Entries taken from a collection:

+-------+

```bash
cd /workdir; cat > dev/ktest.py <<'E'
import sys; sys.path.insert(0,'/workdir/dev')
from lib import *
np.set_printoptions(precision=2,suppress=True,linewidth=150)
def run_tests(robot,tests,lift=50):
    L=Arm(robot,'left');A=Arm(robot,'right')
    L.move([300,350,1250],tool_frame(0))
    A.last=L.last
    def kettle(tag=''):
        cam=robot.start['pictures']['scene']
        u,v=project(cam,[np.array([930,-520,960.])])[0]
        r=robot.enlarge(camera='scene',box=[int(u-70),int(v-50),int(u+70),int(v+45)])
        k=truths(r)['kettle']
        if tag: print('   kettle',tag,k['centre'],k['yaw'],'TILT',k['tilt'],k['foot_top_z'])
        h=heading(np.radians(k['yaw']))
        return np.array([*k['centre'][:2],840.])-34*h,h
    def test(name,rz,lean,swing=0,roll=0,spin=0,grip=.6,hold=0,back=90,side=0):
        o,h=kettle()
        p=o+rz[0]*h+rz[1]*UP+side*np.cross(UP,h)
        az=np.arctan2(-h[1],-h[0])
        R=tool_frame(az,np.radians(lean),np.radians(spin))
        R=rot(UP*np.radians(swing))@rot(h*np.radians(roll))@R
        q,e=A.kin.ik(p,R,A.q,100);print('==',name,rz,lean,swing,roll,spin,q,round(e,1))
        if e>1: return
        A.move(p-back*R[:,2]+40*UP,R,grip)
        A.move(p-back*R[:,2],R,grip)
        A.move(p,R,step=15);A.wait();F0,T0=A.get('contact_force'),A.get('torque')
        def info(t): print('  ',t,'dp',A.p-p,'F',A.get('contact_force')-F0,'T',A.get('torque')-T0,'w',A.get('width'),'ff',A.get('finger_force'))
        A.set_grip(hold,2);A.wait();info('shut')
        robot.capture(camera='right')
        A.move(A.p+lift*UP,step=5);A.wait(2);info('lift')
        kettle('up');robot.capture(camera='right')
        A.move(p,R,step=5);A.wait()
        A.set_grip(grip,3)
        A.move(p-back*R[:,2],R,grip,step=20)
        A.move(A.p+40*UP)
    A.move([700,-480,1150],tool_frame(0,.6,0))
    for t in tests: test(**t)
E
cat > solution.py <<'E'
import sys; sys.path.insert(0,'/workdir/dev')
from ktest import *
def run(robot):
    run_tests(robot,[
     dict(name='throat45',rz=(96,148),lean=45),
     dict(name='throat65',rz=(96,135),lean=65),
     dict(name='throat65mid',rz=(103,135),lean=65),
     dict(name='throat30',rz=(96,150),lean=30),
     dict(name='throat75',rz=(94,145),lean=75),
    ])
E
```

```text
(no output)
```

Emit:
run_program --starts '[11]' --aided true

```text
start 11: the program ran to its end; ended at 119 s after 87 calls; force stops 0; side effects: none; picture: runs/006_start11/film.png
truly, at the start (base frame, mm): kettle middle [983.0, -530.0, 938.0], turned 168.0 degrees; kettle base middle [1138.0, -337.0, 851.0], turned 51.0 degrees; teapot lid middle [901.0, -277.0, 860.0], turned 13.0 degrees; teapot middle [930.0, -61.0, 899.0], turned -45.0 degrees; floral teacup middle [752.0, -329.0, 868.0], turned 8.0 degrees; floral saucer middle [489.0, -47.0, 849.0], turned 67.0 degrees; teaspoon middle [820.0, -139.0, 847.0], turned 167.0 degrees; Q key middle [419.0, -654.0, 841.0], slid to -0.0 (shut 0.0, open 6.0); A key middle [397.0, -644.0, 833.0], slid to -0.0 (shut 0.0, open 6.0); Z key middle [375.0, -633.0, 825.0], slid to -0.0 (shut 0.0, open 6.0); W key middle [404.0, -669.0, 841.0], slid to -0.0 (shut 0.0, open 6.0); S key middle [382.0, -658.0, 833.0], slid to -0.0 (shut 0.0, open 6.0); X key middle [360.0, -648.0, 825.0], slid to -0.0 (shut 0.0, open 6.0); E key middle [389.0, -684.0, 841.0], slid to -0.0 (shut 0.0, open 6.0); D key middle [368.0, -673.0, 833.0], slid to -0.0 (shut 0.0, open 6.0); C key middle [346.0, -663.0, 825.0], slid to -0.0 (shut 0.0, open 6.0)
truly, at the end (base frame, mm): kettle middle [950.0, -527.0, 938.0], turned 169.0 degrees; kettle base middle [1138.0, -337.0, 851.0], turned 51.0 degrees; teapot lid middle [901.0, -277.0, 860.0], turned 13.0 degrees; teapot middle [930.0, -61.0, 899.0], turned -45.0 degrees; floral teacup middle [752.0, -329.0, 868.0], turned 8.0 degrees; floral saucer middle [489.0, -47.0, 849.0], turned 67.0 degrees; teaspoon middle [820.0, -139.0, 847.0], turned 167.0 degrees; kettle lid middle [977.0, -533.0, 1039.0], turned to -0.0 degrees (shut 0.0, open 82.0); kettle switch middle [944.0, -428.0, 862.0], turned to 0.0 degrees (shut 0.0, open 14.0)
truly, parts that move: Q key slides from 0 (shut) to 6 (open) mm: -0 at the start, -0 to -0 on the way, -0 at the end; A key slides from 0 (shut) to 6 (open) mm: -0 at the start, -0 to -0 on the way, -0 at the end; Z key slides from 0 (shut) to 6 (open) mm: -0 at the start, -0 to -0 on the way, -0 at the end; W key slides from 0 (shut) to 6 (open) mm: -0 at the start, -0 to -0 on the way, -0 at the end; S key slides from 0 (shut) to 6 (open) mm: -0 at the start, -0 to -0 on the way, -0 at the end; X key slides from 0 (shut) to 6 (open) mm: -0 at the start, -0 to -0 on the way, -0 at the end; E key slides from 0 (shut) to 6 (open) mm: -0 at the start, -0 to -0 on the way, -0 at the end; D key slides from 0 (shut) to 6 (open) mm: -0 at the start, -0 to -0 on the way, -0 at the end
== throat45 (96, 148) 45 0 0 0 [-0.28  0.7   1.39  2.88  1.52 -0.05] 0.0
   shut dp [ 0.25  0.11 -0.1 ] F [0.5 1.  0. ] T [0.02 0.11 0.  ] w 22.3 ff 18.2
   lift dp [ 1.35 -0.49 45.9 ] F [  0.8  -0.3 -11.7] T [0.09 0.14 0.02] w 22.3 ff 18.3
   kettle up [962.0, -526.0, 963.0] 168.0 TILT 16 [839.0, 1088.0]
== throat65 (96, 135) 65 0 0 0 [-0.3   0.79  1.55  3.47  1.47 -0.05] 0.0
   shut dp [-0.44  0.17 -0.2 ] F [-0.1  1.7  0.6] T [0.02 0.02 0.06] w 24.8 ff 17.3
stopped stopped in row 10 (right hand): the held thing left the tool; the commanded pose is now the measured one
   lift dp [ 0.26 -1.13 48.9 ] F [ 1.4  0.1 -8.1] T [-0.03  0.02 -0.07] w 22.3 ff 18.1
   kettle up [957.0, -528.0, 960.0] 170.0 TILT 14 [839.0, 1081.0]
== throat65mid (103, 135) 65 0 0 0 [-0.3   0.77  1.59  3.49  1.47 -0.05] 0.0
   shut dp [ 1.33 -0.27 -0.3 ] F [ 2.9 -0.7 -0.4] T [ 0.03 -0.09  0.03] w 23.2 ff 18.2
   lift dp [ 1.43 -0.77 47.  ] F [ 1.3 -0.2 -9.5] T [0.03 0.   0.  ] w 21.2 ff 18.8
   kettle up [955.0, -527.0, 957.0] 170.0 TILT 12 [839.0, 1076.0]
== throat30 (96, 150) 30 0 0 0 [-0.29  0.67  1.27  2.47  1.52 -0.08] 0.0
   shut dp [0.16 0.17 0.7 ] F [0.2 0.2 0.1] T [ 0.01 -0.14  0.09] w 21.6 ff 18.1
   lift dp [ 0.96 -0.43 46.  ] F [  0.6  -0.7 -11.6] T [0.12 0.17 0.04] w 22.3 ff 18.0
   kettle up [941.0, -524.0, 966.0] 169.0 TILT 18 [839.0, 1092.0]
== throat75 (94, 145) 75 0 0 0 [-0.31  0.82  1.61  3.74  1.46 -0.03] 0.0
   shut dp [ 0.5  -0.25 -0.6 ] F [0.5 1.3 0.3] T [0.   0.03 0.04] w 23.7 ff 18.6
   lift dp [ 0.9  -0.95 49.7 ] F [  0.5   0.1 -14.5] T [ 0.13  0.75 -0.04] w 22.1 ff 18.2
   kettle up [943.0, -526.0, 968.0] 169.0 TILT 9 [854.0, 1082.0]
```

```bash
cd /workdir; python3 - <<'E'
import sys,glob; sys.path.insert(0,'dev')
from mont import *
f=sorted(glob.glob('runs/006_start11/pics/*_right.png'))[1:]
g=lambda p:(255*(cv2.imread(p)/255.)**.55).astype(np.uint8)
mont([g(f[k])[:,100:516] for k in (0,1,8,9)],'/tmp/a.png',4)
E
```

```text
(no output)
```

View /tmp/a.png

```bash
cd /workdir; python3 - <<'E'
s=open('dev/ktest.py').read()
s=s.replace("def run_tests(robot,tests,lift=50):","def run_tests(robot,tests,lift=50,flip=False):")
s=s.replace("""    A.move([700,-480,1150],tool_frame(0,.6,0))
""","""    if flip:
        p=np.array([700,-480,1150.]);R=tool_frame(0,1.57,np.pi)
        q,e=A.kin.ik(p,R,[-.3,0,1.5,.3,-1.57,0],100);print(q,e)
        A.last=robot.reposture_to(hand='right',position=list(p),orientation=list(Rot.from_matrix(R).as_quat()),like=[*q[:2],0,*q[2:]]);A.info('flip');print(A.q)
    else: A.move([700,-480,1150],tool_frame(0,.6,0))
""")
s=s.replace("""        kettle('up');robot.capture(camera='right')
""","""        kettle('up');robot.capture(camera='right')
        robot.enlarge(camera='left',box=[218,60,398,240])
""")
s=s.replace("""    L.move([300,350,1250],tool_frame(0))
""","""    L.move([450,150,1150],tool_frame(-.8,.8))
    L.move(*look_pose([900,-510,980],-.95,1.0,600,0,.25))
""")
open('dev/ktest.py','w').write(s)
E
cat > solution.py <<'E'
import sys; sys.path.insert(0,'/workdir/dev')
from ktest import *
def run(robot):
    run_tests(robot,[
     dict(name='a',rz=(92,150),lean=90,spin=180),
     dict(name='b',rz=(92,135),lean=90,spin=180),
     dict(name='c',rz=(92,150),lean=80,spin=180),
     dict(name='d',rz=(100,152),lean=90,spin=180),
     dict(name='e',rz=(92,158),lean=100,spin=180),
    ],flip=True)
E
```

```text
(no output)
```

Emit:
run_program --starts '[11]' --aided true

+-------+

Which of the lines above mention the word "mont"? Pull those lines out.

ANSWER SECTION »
from mont import *
mont([g(f[k])[:,100:516] for k in (0,1,8,9)],'/tmp/a.png',4)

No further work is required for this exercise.